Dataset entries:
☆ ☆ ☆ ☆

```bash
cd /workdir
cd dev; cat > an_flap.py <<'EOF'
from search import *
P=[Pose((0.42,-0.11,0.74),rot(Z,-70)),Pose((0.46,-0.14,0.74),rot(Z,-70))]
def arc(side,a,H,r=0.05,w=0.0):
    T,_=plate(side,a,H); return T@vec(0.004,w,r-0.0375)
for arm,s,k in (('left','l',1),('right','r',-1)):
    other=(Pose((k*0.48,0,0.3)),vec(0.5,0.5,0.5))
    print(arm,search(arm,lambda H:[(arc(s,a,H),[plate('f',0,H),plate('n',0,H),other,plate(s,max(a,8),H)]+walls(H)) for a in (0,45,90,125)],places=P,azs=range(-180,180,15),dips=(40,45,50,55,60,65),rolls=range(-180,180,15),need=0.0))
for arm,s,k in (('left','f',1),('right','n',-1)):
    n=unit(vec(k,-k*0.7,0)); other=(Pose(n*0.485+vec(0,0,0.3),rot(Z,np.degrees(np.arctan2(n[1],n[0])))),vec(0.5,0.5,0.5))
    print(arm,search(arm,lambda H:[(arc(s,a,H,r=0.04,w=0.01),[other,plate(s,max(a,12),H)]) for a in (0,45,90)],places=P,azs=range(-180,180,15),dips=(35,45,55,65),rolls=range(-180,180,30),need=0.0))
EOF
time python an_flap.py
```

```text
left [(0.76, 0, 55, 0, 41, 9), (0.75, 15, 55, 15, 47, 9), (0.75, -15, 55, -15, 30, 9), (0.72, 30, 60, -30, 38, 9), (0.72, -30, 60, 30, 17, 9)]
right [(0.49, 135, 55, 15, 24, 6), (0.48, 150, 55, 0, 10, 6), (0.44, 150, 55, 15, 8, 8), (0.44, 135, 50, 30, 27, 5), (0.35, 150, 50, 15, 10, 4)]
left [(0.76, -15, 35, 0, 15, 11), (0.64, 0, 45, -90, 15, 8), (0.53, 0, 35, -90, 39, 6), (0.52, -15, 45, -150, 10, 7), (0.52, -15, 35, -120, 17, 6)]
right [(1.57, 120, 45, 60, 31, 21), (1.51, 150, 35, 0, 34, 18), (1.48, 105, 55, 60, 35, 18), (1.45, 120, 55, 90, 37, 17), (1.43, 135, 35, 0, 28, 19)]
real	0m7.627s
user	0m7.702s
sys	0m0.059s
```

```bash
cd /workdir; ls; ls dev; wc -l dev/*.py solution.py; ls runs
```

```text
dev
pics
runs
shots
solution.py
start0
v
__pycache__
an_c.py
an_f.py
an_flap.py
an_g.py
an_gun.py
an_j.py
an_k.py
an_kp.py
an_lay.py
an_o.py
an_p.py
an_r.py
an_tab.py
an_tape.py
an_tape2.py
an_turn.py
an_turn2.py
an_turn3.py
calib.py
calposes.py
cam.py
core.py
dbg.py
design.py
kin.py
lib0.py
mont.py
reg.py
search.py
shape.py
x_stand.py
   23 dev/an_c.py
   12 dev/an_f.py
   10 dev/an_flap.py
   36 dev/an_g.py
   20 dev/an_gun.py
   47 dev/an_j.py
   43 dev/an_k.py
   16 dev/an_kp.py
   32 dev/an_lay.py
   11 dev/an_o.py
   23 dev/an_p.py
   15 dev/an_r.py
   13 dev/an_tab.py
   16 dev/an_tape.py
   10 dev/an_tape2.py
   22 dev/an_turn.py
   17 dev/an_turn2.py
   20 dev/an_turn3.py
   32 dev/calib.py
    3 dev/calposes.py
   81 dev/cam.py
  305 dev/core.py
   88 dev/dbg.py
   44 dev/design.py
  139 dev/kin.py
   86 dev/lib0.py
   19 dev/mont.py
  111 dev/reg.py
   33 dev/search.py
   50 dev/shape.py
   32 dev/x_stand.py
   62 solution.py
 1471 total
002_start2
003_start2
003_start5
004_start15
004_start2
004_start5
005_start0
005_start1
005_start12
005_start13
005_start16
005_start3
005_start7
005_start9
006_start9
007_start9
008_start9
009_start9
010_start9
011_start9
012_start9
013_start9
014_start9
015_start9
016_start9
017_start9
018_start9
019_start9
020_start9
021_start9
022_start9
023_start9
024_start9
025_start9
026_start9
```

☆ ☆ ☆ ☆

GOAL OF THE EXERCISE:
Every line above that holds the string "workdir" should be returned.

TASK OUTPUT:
cd /workdir
cd /workdir; ls; ls dev; wc -l dev/*.py solution.py; ls runs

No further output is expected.